Nordea Sees Dividend Risk as Capital Rules Raise Questions

  • Von Koskull says bank needs to ``re-calibrate'' payout goal
  • Regulatory environment is making firm targets harder to keep

The new chief executive officer of Scandinavia’s biggest bank says dividend levels are at risk because of uncertainty about future capital requirements.

Casper von Koskull, who became CEO of Nordea Bank AB on Nov. 1, is signaling that the regulatory environment may trigger a review of shareholder payouts. The bank’s shares fell as much as 1.6 percent on Thursday following the remarks, wiping about 5.7 billion kronor ($660 million) off its market value.

Casper von Koskull
Casper von Koskull
Source: Nordea

“Our overall ambition that we would increase our dividend has always been there but I think now we need to kind of re-calibrate and I think it’s quite clear that that’s much more at risk now,” von Koskull said on Wednesday in an interview at a conference in Stockholm organized by the Swedish Bankers’ Association.

Nordea in May became the Nordic lender with the highest dividend payout ratio, setting a target of at least 75 percent of profit for 2016-2018. Together with new financial goals in other areas, such as capital buffers and costs, the bank said that would imply annual total dividend growth of more than 10 percent. Those targets were based “on currently known regulatory requirements,” it said at the time.

On Thursday, Nordea’s shares saw their steepest decline in a week, and were still down 1.4 percent at 96.25 kronor as of 10:31 a.m. local time. Trading volume was at 30 percent of the daily average in the past three months. Handelsbanken and Swedbank added 0.1 percent while SEB dropped 0.8 percent.

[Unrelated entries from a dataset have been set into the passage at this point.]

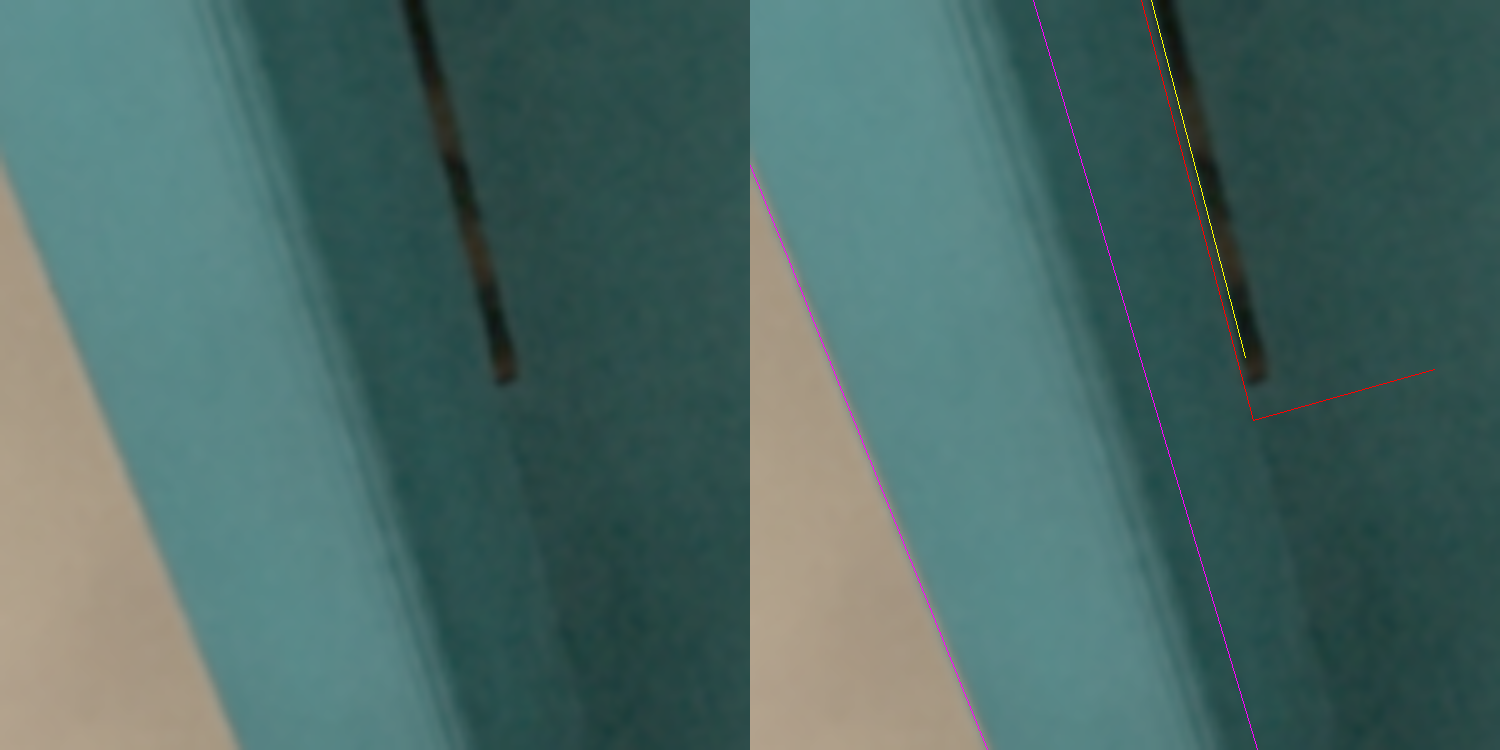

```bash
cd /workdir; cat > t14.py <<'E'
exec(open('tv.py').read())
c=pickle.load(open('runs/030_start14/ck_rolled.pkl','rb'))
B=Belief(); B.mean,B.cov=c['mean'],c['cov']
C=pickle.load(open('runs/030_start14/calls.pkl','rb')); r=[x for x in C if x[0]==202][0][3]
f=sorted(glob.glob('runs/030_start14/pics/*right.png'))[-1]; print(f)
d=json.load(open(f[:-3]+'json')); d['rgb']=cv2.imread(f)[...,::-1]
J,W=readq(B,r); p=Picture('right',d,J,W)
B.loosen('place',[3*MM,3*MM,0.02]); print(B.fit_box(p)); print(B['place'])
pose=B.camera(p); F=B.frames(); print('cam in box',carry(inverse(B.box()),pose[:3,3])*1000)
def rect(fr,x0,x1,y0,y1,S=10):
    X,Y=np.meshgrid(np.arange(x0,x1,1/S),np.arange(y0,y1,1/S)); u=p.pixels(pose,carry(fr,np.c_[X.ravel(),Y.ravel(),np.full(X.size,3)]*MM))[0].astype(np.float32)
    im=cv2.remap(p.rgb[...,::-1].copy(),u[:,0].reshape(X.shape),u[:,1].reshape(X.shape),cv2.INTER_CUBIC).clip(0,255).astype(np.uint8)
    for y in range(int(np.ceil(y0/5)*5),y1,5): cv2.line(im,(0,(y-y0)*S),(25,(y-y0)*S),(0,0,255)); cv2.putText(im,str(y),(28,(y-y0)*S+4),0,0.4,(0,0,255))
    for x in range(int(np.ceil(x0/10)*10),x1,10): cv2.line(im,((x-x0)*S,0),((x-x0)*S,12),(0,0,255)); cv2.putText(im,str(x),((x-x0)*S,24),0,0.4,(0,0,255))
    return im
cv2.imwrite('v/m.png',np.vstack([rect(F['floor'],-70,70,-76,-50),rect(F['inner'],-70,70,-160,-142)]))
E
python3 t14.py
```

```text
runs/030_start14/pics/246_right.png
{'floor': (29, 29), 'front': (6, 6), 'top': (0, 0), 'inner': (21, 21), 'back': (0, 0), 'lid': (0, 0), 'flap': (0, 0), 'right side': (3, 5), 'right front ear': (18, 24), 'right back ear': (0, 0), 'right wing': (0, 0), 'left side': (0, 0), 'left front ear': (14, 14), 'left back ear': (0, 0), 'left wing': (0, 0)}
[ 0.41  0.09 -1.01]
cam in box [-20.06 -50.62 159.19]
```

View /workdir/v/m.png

“The CEO seems to be talking down the dividend,” Karl Morris, an analyst at Keefe, Bruyette & Woods in London, said in an e-mailed comment. It doesn’t seem that “consensus” has fully taken on board the previous “soft guidance” the company communicated to the market, he said.

Morris forecasts a dividend from Nordea of 63 euro cents for 2015, down from a previous estimate of 66 euro cents, following a weaker-than-expected third quarter. The average estimate has dropped to 67.4 euro cents from 72 euro cents a quarter ago, he said.

Bloomberg’s BDVD estimate, which takes into account factors such as company guidance, financial analysis and analyst estimates, is for a 2015 dividend of 69 euro cents. That would represent an 11.3 percent increase compared with the 62 euro cents paid for 2014.

Sweden’s banks have spent the past few years building up their regulatory buffers to comply with some of Europe’s strictest requirements. That, together with cost cuts and reduced risk, have made them among the region’s best capitalized.

As profits have grown, the development left the industry over-capitalized, freeing it to pay out the extra cash to shareholders. But while the banks exceed existing requirements, there is some concern about the impact of additional regulatory demands.

Von Koskull’s comments follow a decision by Nordea in July to set aside 4.6 billion euros ($5 billion) in a “proactive” step to prepare for the possibility of tougher capital rules. That triggered speculation among analysts that dividend levels may be at risk.

In the interview, von Koskull said “we actually want to go away from a payout” target and instead focus more on growing the dividend but that “in this environment of course that is more at risk now.” Still, it “is too early to say where we stand,” he said.

Not even Swedbank AB, Europe’s best-capitalized bank with a common equity Tier 1 ratio of 23 percent of risk-weighted assets, says it has excess capital. Michael Wolf, its CEO, said on Oct. 20 that “there is still quite a lot of uncertainty on capital requirements” and that “in light of that, we think we have a large enough buffer to handle future uncertainties. The buffer is needed and there is no excess capital at this moment in time,” Wolf said.

Annika Falkengren, the CEO of SEB AB, doesn’t see the same risks as von Koskull regarding her bank’s dividend commitments. In an interview at the same banking conference in Stockholm on Wednesday, Falkengren said that “we have the motto that we should distribute at least 40 percent of the profit and that we should have a growing dividend so for SEB, we stick to what we have promised the market.”